ANALYSIS OF DECEMBER 21, 2010 CAV OPINIONS

[Posted December 21, 2010] Today must have been quite a day to be on the Salisbury plain in southwestern England; I can only imagine what the druids must have thought about a lunar eclipse occurring on the winter solstice. But the judges of the Court of Appeals of Virginia were unmoved by the synchronicity; they issued two published opinions today, just as though it were a normal Tuesday.

Criminal law

An unusual problem crops up today in the context of a Speedy Trial Act issue; the case is Brown v. Commonwealth. It’s a complex fact pattern involving a defendant who was accused of murdering his father. Shortly before trial, he gave notice of an insanity defense, and upon evaluation, he was deemed incompetent to stand trial. The trial court ordered him to be treated for his condition (schizophrenia) and continued the proceedings.

On Halloween (a holiday that may or may not mean anything to druids) 2008, a psychologist prepared and mailed a letter certifying that Brown was now competent to stand trial. Unfortunately, she mailed it to the wrong court (GDC instead of circuit), where it languished for several months. The doctor issued a follow-up note in April 2009, basically asking, “What’s wrong with my report?” That got matters going again in the trial court, resulting in a July 2009 trial and an eventual conviction.

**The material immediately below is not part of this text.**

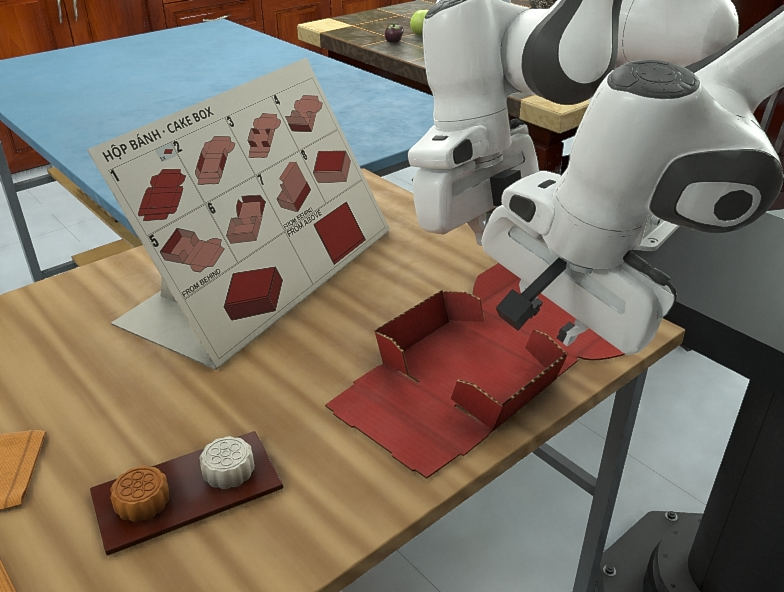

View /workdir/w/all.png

The issue here is whether the issuance of the report in October 2008 was sufficient to start the clock running again. (It’s tolled during the period in which a defendant is found to be incompetent.) Under the language of the statute, after the mental-health professional makes her findings and files them, “the court shall promptly determine whether the defendant is competent to stand trial.” The CAV today finds that the mere issuance of the mental-health report isn’t enough to restart the 5-month clock for Speedy-Trial purposes. That’s because only the court can make that finding; the letter is just evidence from which the court can make its own findings.

So far, so good. But what about the obligation for the court to “promptly determine” whether the defendant is competent? This one is a tougher call, but the CAV again rules that the prosecution was timely, since the duty to act promptly comes after the trial court receives the report. This trial court didn’t receive the report for several months because of the mistaken address, so the panel finds that “under the unique circumstances of this case” (that means don’t go jumping to cite this as precedent unless your case is truly parallel), it wasn’t possible for the circuit court to act sooner.

Workers’ Compensation

When an injured employee is able to return to work, normally any previous award of temporary total disability ceases. If the employee returns to full duty and full pay, then the award simply ends; if the employee can only perform limited duty for less pay, then she gets a replacement award of temporary partial benefits.

The latter situation is what happened in CVS of Virginia v. Plunkett. After sitting out her pharmacy-services-associate position for over a year due to injuries to her arms, the employee’s doctor cleared her for light duty. The pharmacy offered her substitute work that met with her limitations, but she also threw in a couple of other factors: She didn’t want to drive after dark, and she had to pick up her grandchild from school at 4:00. The parties eventually agreed to a work schedule from 10 am to 3 pm, three days a week.

Fifteen hours a week isn’t nearly what the employee was evidently performing before her injury, so she sought and got an award of temporary partial benefits to make up the difference. The employer appealed, claiming that she had a duty to market her residual capacity beyond the limited work she was doing at the pharmacy. The employee responded that, having accepted the only employment that her employer had offered to her, she had no further duty to market herself.

Today, a CAV panel sides with the employer. It cites a 2008 Supreme Court opinion that holds that the employee in a situation like this does indeed have to try in good faith to find substitute work, and this employee never made any such showing; she simply relied on a couple of CAV opinions to support her position (summarized above). The trouble with that approach, the unanimous panel points out today, is that those cases predated the 2008 ruling that effectively overruled them.